In this sample, we present a pattern where a tightly-knit client and Web API share the same client id(app id) and sign-in users with Microsoft Personal Accounts. In this sample, the Web API uses the Microsoft Authentication Library for .NET (MSAL.NET) to acquire an Access Token for Microsoft Graph using the on-behalf-of flow.

The solution used in this sample is same as sample 2. Web API now calls Microsoft Graph.

Overview

This sample presents an ASP.NET core Web API, protected by Microsoft Entra ID OAuth Bearer Authorization, that also calls the Microsoft Graph on-behalf of the signed-in user. The Web API is called by a .NET Desktop WPF application.

Both applications use the Microsoft Authentication Library MSAL.NET to sign-in user and obtain a JWT access token through the OAuth 2.0 protocol.

The WPF client application:

  1. Signs-in users using the MSAL.NET library.
  2. Acquires an access token for the Web API
  3. Calls the ASP.NET Core Web API by using the access token as a bearer token in the authentication header of the Http request.

The Web API:

  1. Authorizes the caller (user) using the ASP.NET JWT Bearer Authorization middleware.
  2. Acquires another access token on-behalf-of the signed-in user using the on-behalf of flow.
  3. The Web API then uses this new Access token to call Microsoft Graph.

Topology

User experience when using this sample

The Web API (TodoListService) maintains an in-memory collection of to-do items for each authenticated user. Several applications signed-in under the same identity will share the same to-do list.

The WPF application (TodoListClient) allows a user to:

  • Sign-in. The first time a user signs in, a consent screen is presented where the user consents for the application accessing the TodoList Service on their behalf.
  • When the user has signed-in, the user is presented with a list of to-do items fetched from the Web API for this signed-in identity.
  • The user can add more to-do items by clicking on Add item button. As they add items, they see that these items appear with their user name between parenthesis.

Next time a user runs the application, the user is signed-in with the same identity as the WPF application maintains a cache on disk. Users can clear the cache (which will have the effect of them signing out).

TodoList Client

How to run this sample

Pre-requisites

  • Visual Studio 2019 or just the .NET Core SDK
  • An Internet connection
  • A Windows machine (necessary if you want to run the app on Windows)
  • An OS X machine (necessary if you want to run the app on Mac)
  • A Linux machine (necessary if you want to run the app on Linux)
  • a Microsoft Entra tenant. For more information on how to get a Microsoft Entra tenant, see How to get a Microsoft Entra tenant
  • A user account in your Microsoft Entra tenant. This sample will not work with a Microsoft account (formerly Windows Live account). Therefore, if you signed in to the Microsoft Entra admin center with a Microsoft account and have never created a user account in your directory before, you need to do that now.

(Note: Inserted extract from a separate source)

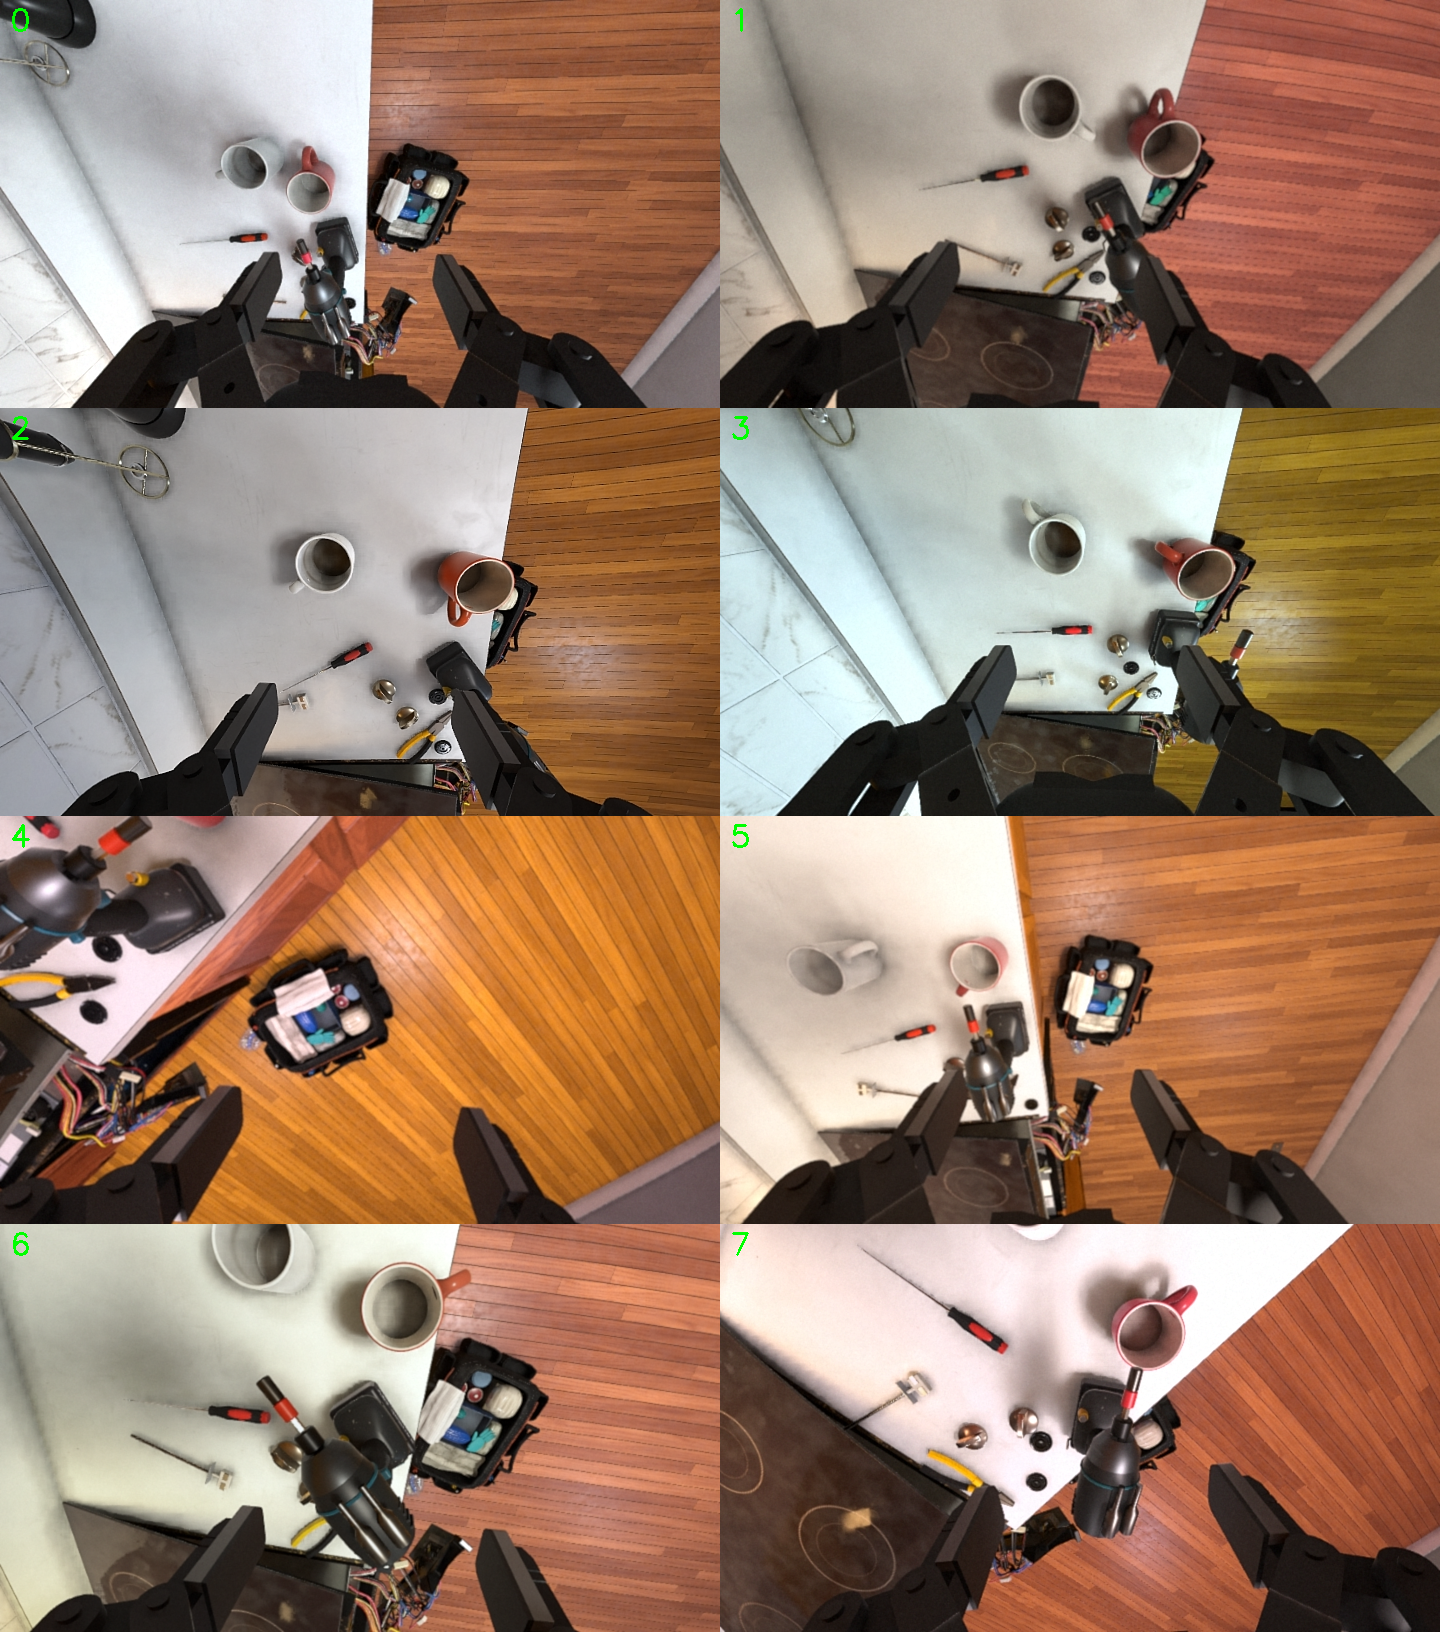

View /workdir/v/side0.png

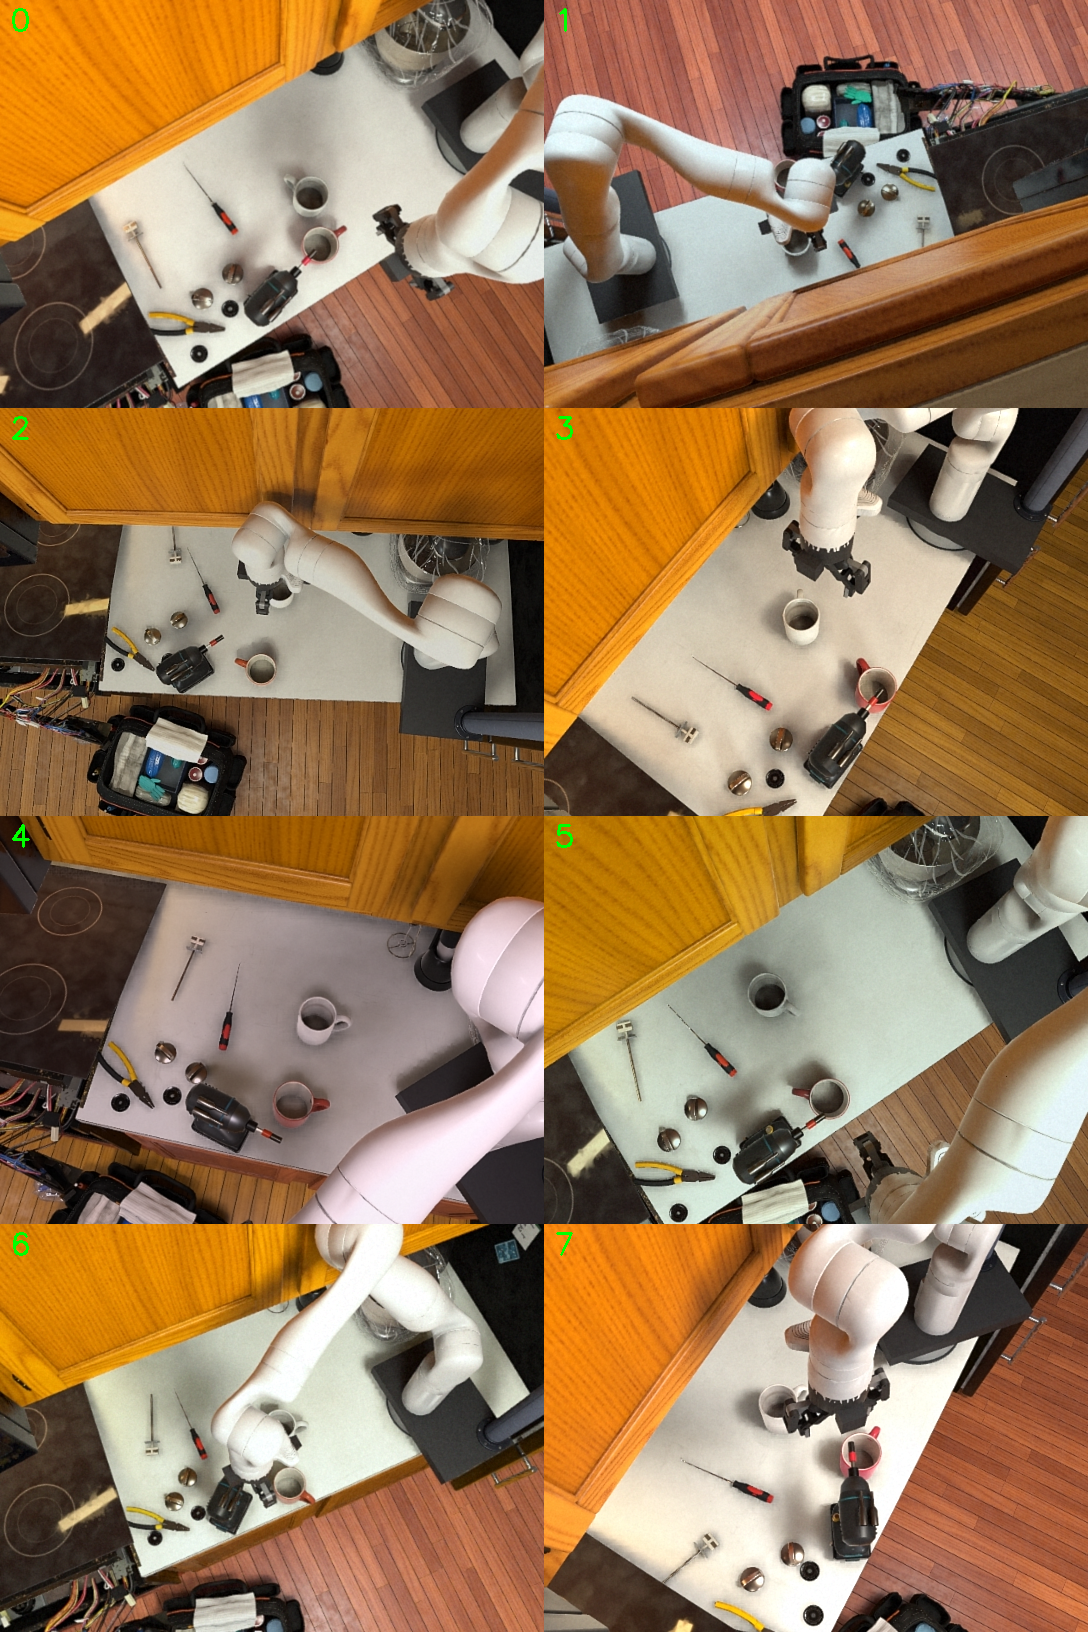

Step 1: Clone or download this repository

From your shell or command line:

git clone https://github.com/Azure-Samples/active-directory-dotnet-native-aspnetcore-v2.git
cd "2. Web API now calls Microsoft Graph"

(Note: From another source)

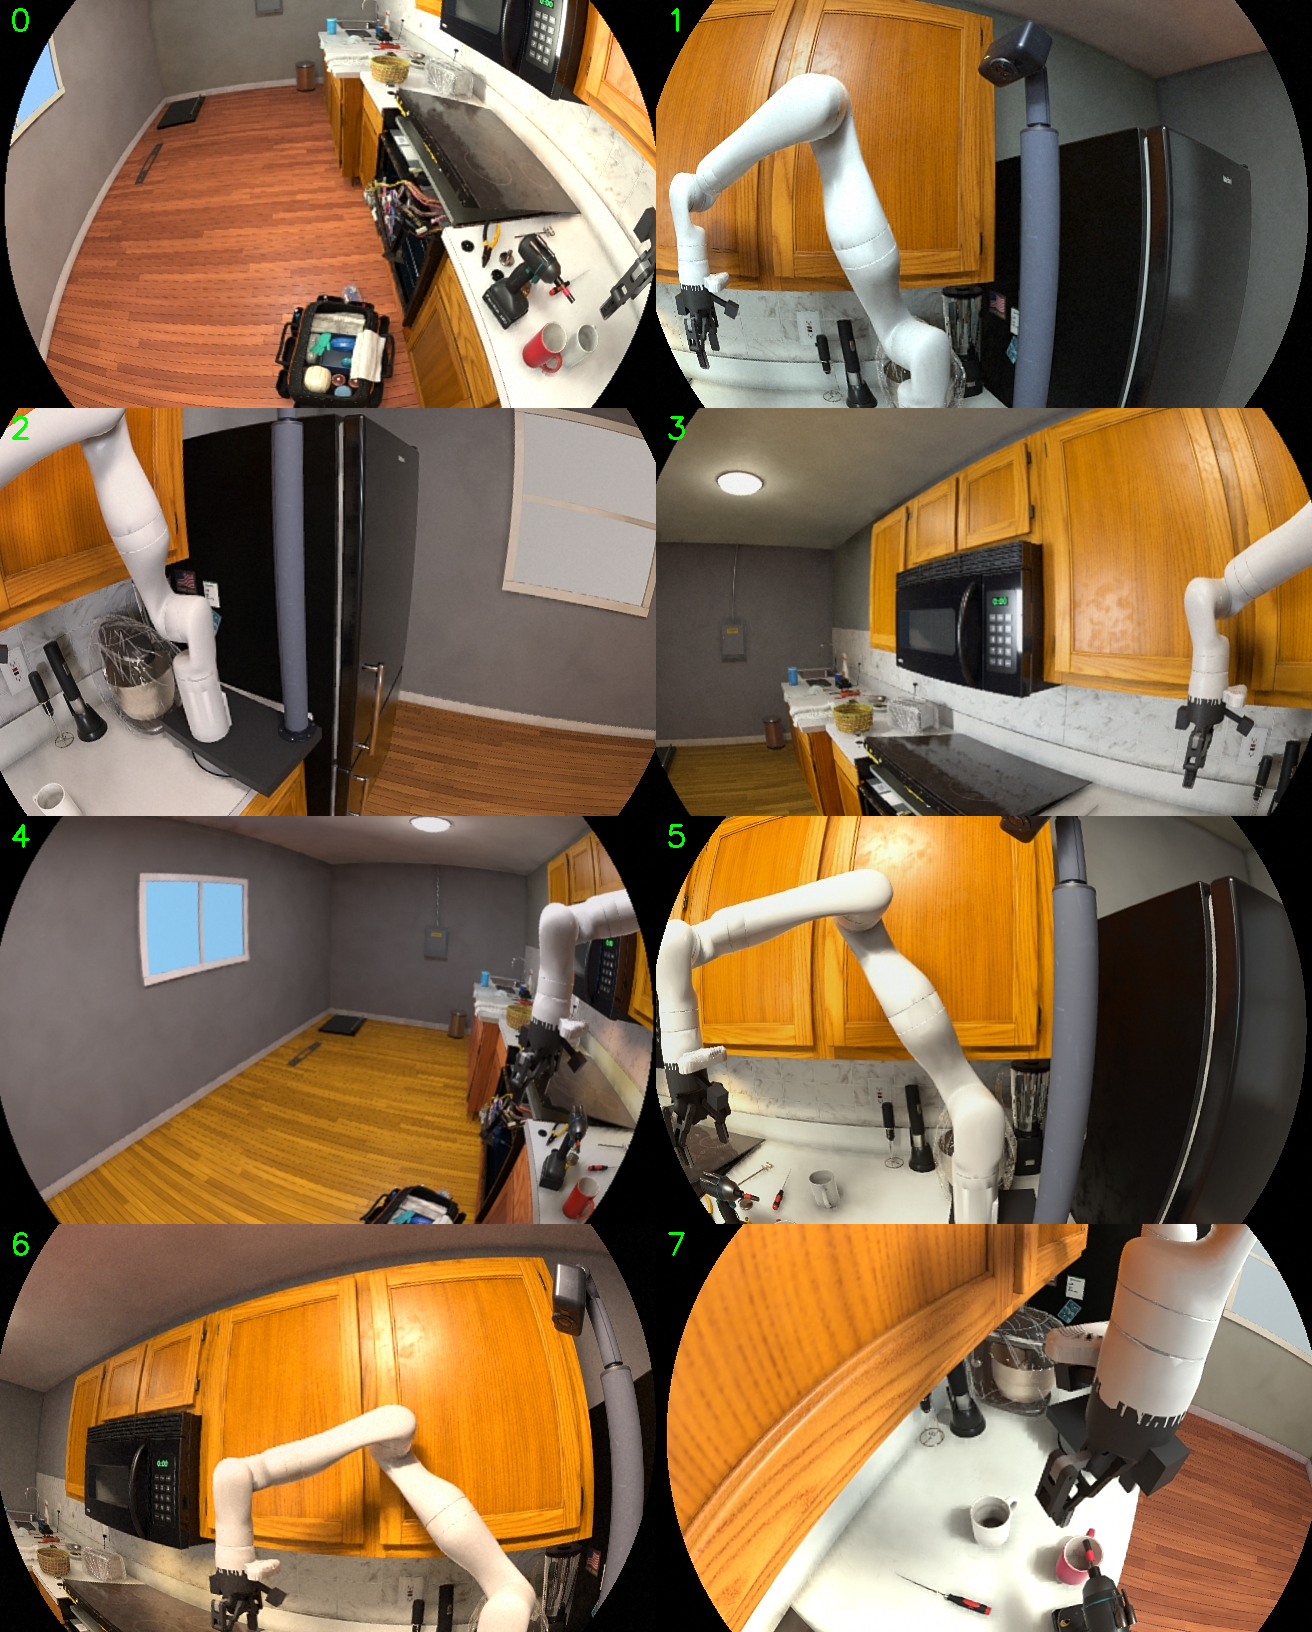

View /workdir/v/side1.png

or download and extract the repository .zip file.

Given that the name of the sample is quite long, and so are the names of the referenced NuGet packages, you might want to clone it in a folder close to the root of your hard drive, to avoid file size limitations on Windows.

Step 2: Register the sample application with your Microsoft Entra tenant

There are two projects in this sample. Both needs to be bundled together for registration in your Microsoft Entra tenant.

Follow the steps below to manually walk through the steps to register and configure the applications.

Choose the Microsoft Entra tenant where you want to create your applications

As a first step you'll need to:

  1. Sign in to the Microsoft Entra admin center using either a work or school account or a personal Microsoft account.
  2. If your account is present in more than one Microsoft Entra tenant, select your profile at the top right corner in the menu on top of the page, and then switch directory. Change your portal session to the desired Microsoft Entra tenant.

Register the service app (TodoListClient-and-Service)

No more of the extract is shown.